Rickettsia asembonensis is a flea-related Rickettsia with unknown pathogenicity to humans. We detected R. asembonensis DNA in 2 of 1,153 human blood samples in Zambia. Our findings suggest the possibility of R. asembonensis infection in humans despite its unknown pathogenicity.

Rickettsia asembonensis is a fleaborne rickettsia closely related to Rickettsia felis and is thus referred to as an R. felis–like organism. R. asembonensis was first detected in cat fleas in Kenya and subsequently reported worldwide (1,2). Although R. felis has been increasingly recognized as a human infective agent that can cause human febrile disease, the infectivity and pathogenicity of R. asembonensis in humans is largely unknown. Recent investigations in patients with febrile illness and petechial lesions identified R. asembonensis DNA and antibodies for rickettsial antigens in Malaysia (3,4). Furthermore, R. asembonensis was isolated in cellular cultures from patients in Peru with acute febrile illness and confirmed by sequencing (5). These reports suggest the possibility of R. asembonensis as a human infective agent. However, no direct evidence of R. felis and R. asembonensis as an etiologic agent of human illness has been established. A previous study in Zambia revealed the predominant existence of R. asembonensis and R. felis in cat fleas (6). Our study investigates the presence of these rickettsiae in human blood in Zambia.

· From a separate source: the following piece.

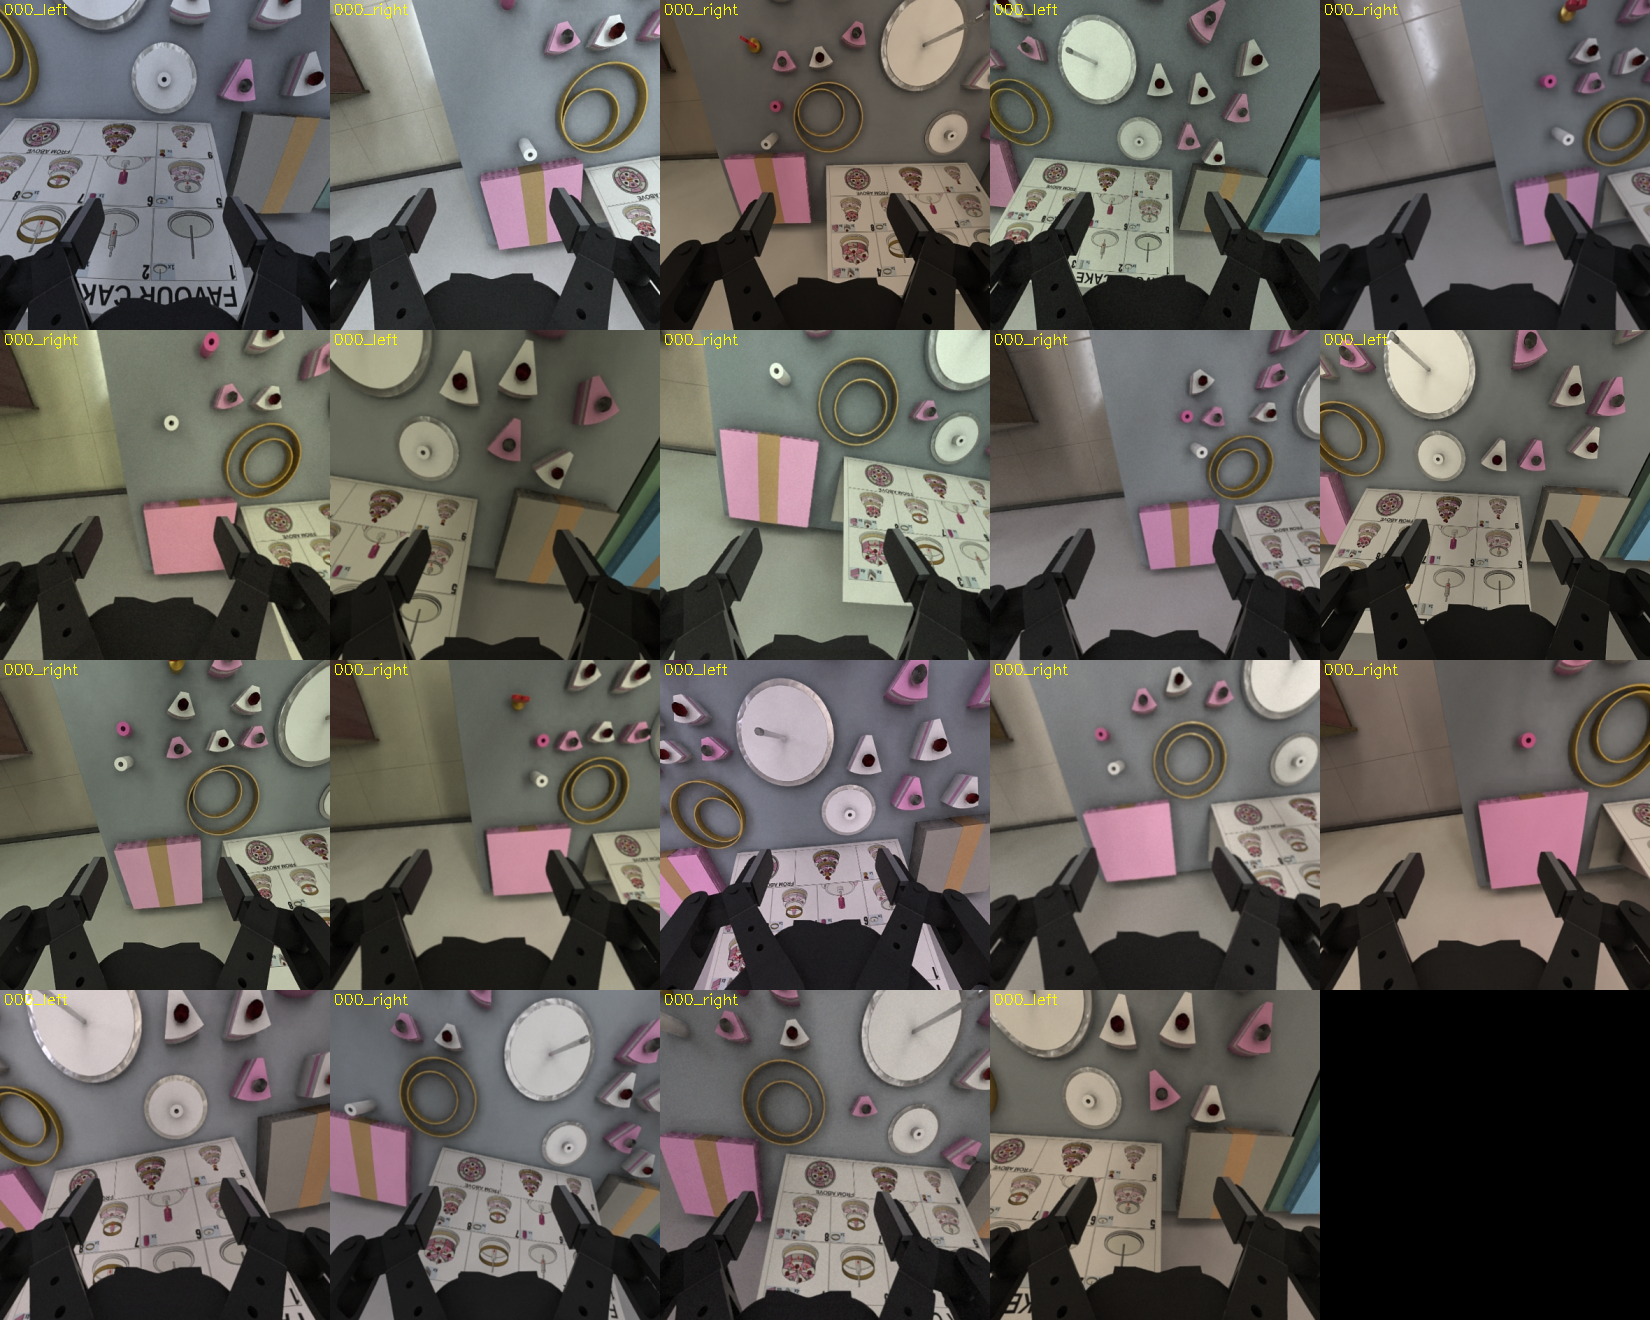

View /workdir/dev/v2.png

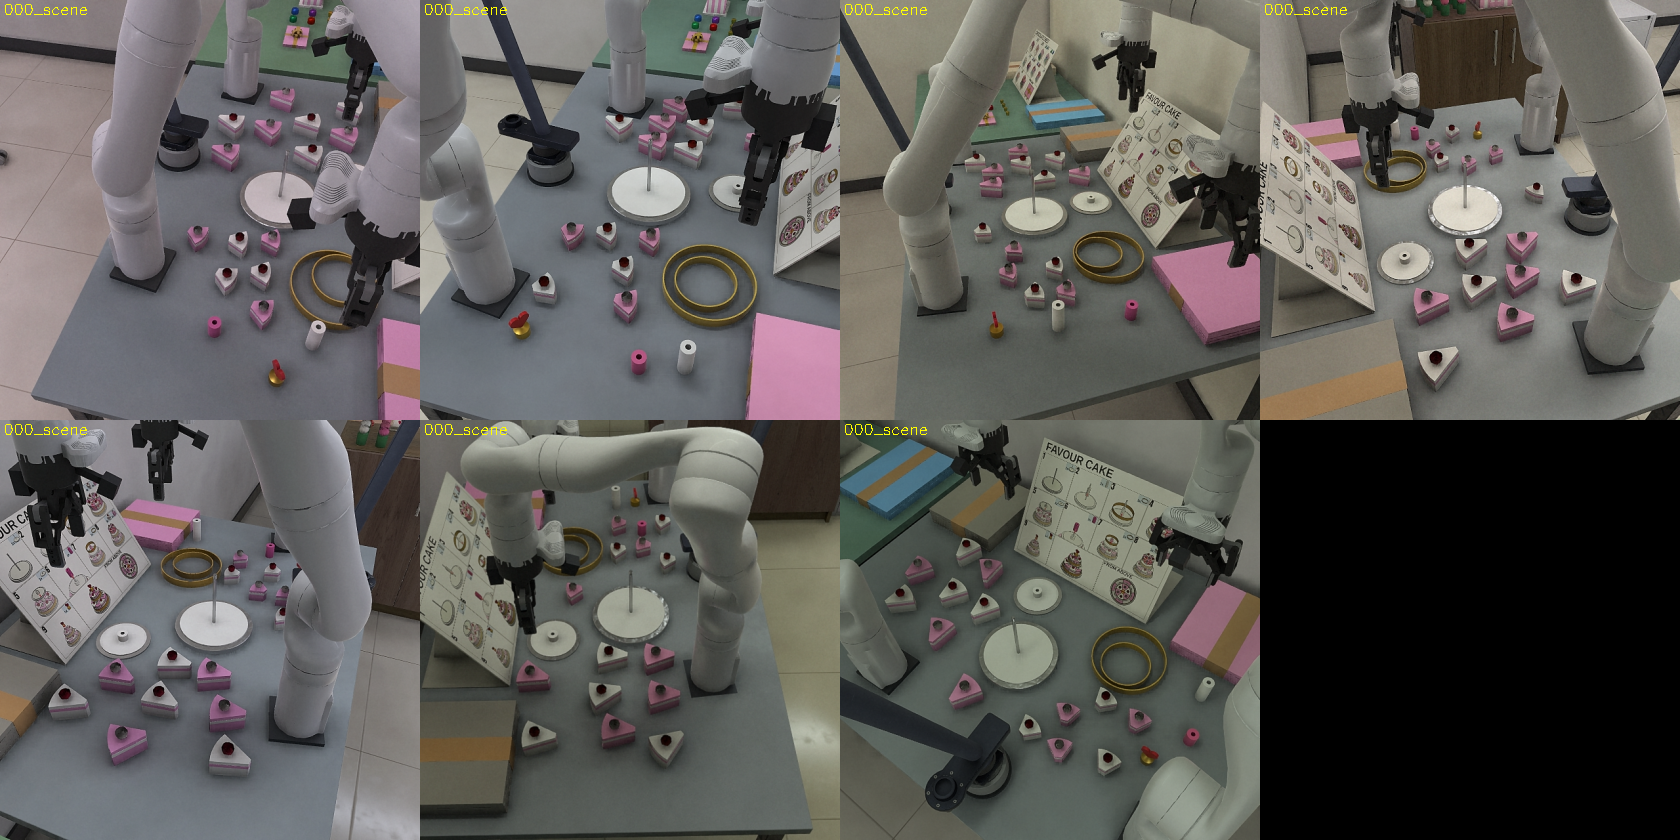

We obtained 753 residual patient blood samples from hospitals in urban Lusaka (n = 519) and the Chongwe District (n = 234) of Zambia. Approximately half of the samples (303/753) were traceable to clinical records of patients. The common clinical conditions among these patients included fever, anemia, meningitis, septicemia, and sickle cell anemia (Appendix Table 1). In addition, we obtained dried blood spots on Whatman FTA classic cards (Millipore Sigma, https://www.sigmaaldrich.com) from healthy volunteers from rural eastern (n = 200) and central (n = 200) provinces to assess rickettsia infection in healthy rural persons. The study was approved by the National Health Research Authority of Zambia through the Biomedical Research Ethics Committee (reference no. 007-10-18).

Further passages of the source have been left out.